自信は全くなく、初日の前の晩、家財道具をまとめて夜逃げをしようと思ったが、初日、舞台がはねてから、戸板康二氏、石崎勝久氏、藤原惟治氏、畠山繁氏などが、傑作ですと、賞めてくれたので、まとめた家財道具を元にもどした。――
そして、初演から41年目にして(再演1972年)、今回の再々演が実現した。
しかし、その「41年目の再々演」の企画は井上氏が本年4月に逝去したことで、「井上ひさし・追悼公演」になってしまった――ということだ。
今回の舞台は、演出も兼ね、長ぜりふと出突っ張りの熊倉一雄サンの文字どおりの奮闘公演で、十分に楽しめた。
83歳という熊倉一雄サンの持ち前の「快いユーモア」はいまやテアトル・エコーという劇団には欠かせないモノだ――ということを証明する舞台であった。

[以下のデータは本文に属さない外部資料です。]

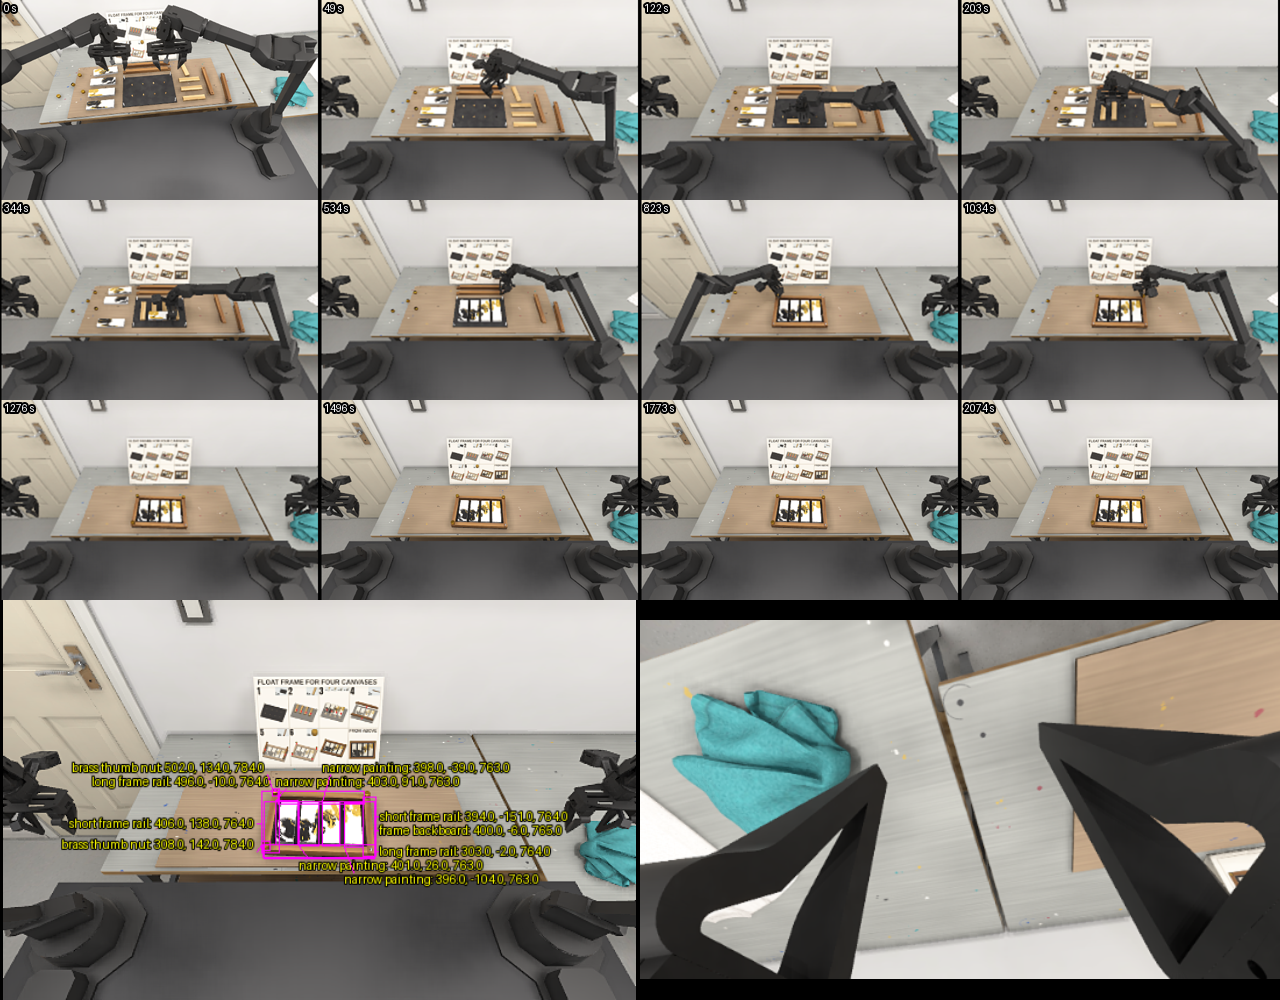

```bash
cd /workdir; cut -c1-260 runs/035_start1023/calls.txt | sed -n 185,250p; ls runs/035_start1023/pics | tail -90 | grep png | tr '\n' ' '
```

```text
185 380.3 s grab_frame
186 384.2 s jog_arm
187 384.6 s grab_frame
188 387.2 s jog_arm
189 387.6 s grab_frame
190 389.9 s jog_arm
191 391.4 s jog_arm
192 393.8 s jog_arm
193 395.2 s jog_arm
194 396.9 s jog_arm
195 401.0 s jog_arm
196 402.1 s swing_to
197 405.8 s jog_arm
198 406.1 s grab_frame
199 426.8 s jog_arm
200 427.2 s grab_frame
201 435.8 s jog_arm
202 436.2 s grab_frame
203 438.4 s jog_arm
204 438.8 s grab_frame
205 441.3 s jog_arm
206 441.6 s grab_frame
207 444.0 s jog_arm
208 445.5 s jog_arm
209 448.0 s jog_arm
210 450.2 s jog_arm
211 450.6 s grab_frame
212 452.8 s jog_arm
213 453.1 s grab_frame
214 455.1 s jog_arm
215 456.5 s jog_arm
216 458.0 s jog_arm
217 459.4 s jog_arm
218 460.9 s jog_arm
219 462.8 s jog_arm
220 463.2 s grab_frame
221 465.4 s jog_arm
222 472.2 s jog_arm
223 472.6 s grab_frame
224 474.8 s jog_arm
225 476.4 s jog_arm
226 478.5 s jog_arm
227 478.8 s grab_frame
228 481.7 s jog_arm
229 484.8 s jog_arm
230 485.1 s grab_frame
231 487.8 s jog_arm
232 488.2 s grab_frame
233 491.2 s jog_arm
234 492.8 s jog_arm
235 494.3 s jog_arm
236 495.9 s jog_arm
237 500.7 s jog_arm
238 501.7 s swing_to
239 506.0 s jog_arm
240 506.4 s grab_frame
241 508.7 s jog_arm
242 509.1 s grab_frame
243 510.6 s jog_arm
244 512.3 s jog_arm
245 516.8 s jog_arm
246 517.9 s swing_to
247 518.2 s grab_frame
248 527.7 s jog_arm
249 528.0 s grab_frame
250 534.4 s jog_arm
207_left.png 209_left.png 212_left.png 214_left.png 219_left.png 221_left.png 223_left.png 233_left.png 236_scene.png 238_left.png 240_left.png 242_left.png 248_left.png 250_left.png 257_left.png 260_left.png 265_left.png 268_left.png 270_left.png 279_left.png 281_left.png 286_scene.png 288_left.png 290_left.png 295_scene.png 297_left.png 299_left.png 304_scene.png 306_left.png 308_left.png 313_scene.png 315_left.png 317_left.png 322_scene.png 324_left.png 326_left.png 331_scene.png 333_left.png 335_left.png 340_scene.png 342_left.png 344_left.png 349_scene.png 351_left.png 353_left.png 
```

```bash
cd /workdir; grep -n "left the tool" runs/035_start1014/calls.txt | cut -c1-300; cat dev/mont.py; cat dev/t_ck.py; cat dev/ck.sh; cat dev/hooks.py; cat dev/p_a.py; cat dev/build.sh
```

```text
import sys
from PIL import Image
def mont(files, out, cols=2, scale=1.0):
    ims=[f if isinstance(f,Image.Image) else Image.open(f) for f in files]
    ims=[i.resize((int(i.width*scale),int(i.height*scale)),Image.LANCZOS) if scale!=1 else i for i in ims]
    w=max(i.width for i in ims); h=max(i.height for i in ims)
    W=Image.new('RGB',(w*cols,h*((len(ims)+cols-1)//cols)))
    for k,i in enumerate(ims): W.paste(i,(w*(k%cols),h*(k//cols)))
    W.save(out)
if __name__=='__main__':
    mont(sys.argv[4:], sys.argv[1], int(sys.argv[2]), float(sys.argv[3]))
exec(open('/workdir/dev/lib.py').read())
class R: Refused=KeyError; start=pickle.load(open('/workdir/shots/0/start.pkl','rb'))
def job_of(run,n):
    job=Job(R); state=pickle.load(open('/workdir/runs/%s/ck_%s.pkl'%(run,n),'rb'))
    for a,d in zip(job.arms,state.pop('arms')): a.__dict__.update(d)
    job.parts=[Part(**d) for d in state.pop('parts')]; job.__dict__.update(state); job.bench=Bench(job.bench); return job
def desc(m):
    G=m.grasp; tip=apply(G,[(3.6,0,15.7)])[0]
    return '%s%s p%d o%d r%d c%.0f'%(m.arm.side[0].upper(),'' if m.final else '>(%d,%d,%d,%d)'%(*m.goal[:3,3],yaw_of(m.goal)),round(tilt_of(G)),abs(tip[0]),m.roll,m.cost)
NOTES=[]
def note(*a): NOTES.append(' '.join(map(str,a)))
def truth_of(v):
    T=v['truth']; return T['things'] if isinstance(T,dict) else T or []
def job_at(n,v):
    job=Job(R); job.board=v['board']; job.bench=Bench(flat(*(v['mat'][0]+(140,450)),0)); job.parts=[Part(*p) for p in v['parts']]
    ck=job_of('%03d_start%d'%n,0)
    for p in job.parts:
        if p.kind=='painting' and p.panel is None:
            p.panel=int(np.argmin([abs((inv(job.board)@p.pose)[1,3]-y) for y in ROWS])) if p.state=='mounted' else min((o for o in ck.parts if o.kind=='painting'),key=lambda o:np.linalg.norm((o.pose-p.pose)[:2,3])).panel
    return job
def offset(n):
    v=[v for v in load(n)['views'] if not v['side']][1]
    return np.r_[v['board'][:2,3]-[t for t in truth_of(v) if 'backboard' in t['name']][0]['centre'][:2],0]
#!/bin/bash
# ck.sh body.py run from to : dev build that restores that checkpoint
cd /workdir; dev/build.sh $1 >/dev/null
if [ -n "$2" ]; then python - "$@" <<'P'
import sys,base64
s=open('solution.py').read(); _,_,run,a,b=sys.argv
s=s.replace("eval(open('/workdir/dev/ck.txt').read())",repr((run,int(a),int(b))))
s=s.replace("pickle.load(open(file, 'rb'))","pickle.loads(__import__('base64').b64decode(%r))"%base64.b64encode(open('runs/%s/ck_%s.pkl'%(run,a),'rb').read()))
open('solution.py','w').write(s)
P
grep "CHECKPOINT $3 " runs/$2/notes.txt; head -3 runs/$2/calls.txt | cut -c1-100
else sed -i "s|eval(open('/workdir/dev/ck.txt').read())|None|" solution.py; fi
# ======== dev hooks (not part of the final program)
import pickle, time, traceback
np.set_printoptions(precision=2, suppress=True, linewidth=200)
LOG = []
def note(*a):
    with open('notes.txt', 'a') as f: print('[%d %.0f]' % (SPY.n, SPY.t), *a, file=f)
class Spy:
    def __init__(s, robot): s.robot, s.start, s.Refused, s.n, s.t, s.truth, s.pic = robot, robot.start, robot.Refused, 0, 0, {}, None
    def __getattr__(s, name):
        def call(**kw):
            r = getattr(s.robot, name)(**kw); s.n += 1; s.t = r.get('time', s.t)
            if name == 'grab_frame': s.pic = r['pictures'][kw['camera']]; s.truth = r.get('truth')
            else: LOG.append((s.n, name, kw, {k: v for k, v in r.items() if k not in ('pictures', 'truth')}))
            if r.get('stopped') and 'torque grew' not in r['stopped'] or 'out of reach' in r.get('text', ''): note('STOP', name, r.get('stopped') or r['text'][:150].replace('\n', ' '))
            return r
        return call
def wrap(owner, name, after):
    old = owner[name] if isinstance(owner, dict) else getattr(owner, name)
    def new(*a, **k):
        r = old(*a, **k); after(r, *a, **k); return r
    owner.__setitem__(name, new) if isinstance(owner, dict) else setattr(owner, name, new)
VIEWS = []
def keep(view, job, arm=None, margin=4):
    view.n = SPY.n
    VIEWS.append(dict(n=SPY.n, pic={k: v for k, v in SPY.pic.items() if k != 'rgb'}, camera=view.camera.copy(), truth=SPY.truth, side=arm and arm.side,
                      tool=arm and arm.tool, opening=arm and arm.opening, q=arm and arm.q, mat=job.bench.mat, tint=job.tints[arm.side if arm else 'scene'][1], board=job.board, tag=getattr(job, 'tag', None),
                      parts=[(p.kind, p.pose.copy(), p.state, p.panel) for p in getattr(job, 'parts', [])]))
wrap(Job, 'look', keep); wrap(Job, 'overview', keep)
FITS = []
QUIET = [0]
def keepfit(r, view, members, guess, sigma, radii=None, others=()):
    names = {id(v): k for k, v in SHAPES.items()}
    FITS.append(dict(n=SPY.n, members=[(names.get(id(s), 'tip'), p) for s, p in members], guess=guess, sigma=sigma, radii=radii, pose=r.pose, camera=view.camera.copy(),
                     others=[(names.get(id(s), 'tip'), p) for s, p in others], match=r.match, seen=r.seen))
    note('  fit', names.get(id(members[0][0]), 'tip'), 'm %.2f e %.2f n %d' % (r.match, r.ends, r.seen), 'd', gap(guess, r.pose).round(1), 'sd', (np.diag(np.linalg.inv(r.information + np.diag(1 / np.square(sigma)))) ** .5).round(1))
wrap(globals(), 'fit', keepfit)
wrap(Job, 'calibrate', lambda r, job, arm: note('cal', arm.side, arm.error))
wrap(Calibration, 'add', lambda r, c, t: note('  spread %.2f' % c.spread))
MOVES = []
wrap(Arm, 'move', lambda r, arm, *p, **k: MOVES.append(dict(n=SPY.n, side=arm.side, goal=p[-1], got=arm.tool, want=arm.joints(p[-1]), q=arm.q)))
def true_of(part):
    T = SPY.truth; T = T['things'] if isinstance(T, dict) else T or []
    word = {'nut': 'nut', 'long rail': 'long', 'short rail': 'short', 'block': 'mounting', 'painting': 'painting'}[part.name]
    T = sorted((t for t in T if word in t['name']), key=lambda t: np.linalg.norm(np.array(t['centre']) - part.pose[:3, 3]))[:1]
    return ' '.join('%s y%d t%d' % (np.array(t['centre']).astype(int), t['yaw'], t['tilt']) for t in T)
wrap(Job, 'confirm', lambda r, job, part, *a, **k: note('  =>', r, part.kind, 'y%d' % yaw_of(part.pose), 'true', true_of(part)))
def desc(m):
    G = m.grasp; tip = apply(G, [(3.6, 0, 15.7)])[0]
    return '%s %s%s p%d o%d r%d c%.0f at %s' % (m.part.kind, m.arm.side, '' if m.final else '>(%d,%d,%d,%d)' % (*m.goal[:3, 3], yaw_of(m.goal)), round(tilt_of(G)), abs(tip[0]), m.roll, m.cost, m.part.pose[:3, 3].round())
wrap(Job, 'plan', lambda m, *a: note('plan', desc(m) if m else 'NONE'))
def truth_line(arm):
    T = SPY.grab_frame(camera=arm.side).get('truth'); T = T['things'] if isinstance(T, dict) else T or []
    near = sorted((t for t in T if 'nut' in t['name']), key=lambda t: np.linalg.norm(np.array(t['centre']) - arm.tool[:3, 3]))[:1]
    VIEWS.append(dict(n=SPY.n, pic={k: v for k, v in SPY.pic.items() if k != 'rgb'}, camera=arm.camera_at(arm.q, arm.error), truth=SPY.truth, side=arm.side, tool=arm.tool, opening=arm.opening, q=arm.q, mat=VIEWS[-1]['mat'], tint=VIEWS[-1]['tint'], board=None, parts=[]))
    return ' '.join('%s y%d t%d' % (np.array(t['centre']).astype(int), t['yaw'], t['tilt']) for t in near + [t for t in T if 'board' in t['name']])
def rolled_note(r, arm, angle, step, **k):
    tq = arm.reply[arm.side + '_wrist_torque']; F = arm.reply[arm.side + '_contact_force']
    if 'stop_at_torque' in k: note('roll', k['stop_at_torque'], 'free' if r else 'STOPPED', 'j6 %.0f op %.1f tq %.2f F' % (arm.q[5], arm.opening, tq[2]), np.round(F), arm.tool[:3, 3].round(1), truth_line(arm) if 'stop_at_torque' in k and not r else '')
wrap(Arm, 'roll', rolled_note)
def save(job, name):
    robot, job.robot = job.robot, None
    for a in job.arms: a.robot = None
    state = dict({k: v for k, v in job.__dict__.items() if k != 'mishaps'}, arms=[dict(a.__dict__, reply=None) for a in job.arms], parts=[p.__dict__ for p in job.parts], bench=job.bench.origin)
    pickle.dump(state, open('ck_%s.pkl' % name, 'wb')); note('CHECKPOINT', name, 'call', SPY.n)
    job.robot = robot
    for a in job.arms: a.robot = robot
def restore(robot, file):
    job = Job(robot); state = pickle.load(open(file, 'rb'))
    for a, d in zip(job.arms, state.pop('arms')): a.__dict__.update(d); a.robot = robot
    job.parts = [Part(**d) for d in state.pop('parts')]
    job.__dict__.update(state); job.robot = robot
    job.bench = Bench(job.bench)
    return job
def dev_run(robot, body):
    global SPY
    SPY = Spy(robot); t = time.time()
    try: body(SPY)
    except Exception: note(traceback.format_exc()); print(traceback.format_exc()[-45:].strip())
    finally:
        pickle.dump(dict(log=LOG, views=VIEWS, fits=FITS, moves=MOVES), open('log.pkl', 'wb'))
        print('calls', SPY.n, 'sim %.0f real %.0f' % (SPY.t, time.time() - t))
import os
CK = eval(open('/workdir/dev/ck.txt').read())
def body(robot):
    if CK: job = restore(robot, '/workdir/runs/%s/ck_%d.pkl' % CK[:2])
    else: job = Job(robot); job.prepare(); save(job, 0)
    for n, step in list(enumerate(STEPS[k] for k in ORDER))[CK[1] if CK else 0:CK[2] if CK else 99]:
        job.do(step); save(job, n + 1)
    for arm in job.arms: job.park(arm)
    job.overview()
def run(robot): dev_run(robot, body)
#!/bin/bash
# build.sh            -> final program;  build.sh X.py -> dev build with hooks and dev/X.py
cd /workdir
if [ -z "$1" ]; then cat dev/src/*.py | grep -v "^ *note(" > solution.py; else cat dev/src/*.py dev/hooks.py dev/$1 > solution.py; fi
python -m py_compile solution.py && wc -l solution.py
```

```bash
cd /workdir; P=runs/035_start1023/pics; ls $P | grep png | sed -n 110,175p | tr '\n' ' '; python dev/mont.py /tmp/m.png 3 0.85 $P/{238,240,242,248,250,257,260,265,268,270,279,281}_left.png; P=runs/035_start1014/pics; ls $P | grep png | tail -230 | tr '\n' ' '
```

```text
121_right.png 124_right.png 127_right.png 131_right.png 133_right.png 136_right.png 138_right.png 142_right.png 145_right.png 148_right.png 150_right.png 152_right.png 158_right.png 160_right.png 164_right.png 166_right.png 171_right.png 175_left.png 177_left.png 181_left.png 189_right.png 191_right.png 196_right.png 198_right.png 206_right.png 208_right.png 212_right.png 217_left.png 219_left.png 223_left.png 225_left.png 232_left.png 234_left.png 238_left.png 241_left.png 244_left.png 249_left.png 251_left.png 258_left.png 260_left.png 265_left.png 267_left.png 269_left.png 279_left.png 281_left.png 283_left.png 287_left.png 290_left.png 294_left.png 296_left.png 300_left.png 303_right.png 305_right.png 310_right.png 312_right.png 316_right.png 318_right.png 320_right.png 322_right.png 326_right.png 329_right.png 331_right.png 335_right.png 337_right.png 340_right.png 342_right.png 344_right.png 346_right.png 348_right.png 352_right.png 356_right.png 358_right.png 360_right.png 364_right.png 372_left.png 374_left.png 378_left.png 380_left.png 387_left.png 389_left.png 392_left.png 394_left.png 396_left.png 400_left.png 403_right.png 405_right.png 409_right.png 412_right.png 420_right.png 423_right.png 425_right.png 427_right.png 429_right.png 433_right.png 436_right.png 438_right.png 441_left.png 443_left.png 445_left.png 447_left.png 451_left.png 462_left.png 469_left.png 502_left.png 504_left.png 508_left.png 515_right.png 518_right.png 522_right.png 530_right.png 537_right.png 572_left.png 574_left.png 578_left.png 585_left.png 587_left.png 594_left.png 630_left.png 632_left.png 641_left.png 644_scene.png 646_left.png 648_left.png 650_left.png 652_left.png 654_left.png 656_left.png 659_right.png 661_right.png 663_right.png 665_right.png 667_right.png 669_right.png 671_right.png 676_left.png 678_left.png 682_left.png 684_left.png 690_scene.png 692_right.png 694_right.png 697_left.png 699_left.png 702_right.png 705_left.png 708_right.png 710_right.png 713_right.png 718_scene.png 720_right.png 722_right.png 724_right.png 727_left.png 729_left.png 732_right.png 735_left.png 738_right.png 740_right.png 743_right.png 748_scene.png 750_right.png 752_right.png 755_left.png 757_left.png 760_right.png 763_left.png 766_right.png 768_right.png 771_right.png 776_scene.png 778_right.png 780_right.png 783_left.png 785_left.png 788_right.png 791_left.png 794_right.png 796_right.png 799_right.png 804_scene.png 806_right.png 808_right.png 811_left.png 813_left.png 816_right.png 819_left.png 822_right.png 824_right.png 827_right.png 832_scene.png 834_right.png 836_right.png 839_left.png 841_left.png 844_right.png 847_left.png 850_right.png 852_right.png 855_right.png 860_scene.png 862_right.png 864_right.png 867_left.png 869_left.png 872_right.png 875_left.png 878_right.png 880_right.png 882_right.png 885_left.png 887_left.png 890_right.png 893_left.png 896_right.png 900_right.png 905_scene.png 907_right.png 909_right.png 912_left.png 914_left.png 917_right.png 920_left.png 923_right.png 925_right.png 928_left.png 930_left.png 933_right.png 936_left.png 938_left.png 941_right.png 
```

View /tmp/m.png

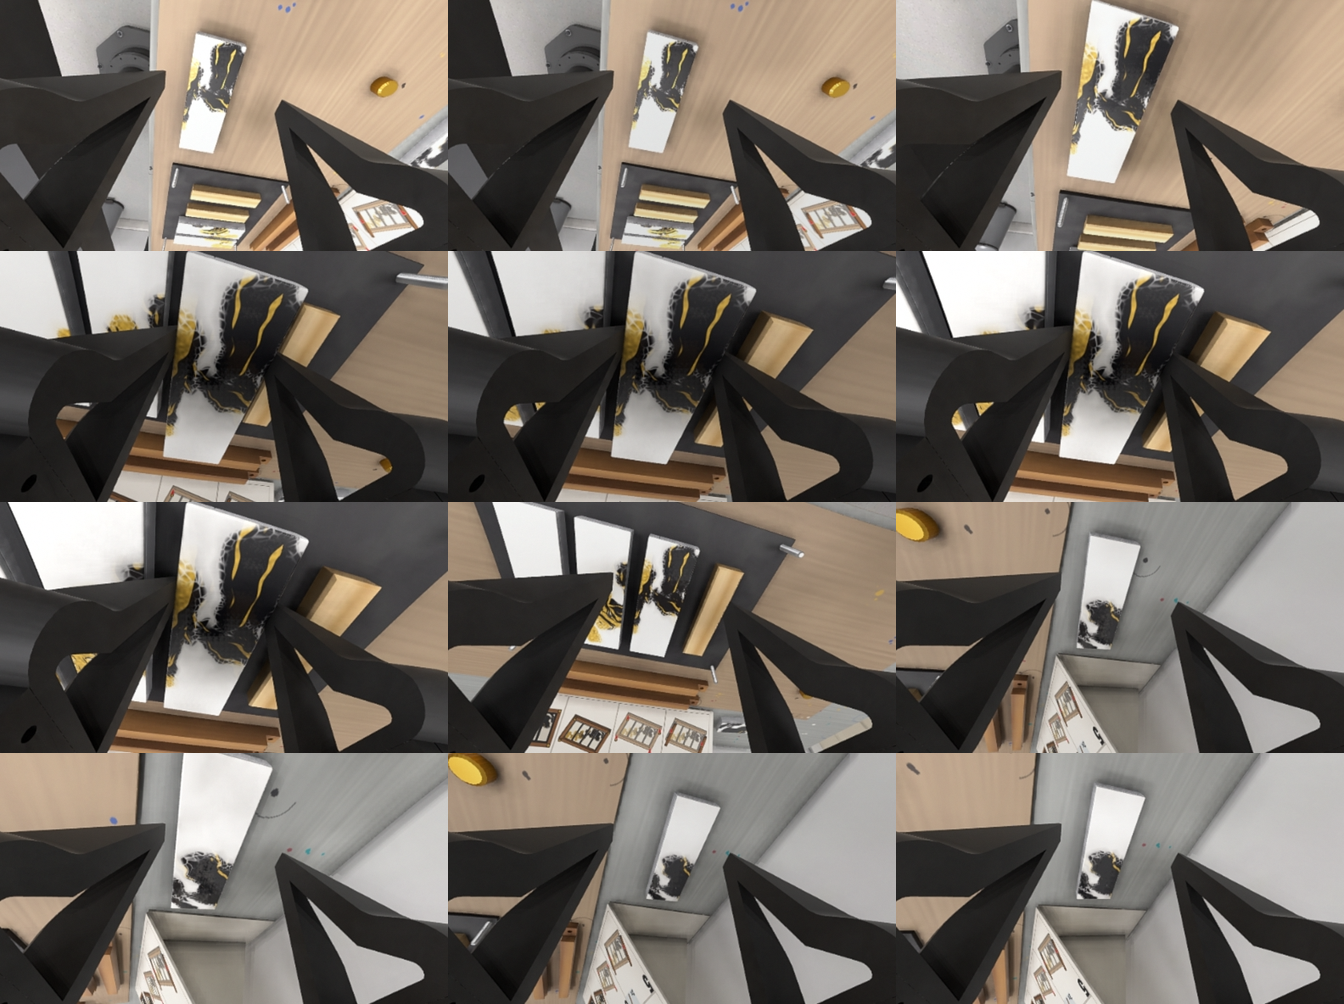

それにしても、あんまり働き過ぎないようにね、クマさん!
・追記――本日は2010年10月1日。思えば5年前の2005年の七月末、テアトル・エコーで拙作「大都映画撮影所物語」上演についての打ち合わせで、熊倉サン、演出の永井寛孝サン(今回の「日本人のへそ」では役者としても大活躍!)と会う予定だったが小生は緊急入院した。
現在は、故大原麗子さんや安岡力也さんなどで一般の人にも知られるようになったギランバレー症候群という面倒なビョーキだった。
そこで、主治医に「9月末で退院させてほしい」という申請書を提出した。もちろん、今後の病状に対してすべて「自己責任で」と一条を加えた。
そしてそれは認可された――といういきさつがあった。
が、さいわい5年経った現在は100パーセント快復して、従前のような執筆作業に努めている――。
ちなみに「症候群」という言葉の意味は「多様な症候で形成されるまとまった病態」とある。
そういえば、このところ矢野宣氏(俳優座)、小林桂樹氏、池内淳子氏などの訃報が続いています――。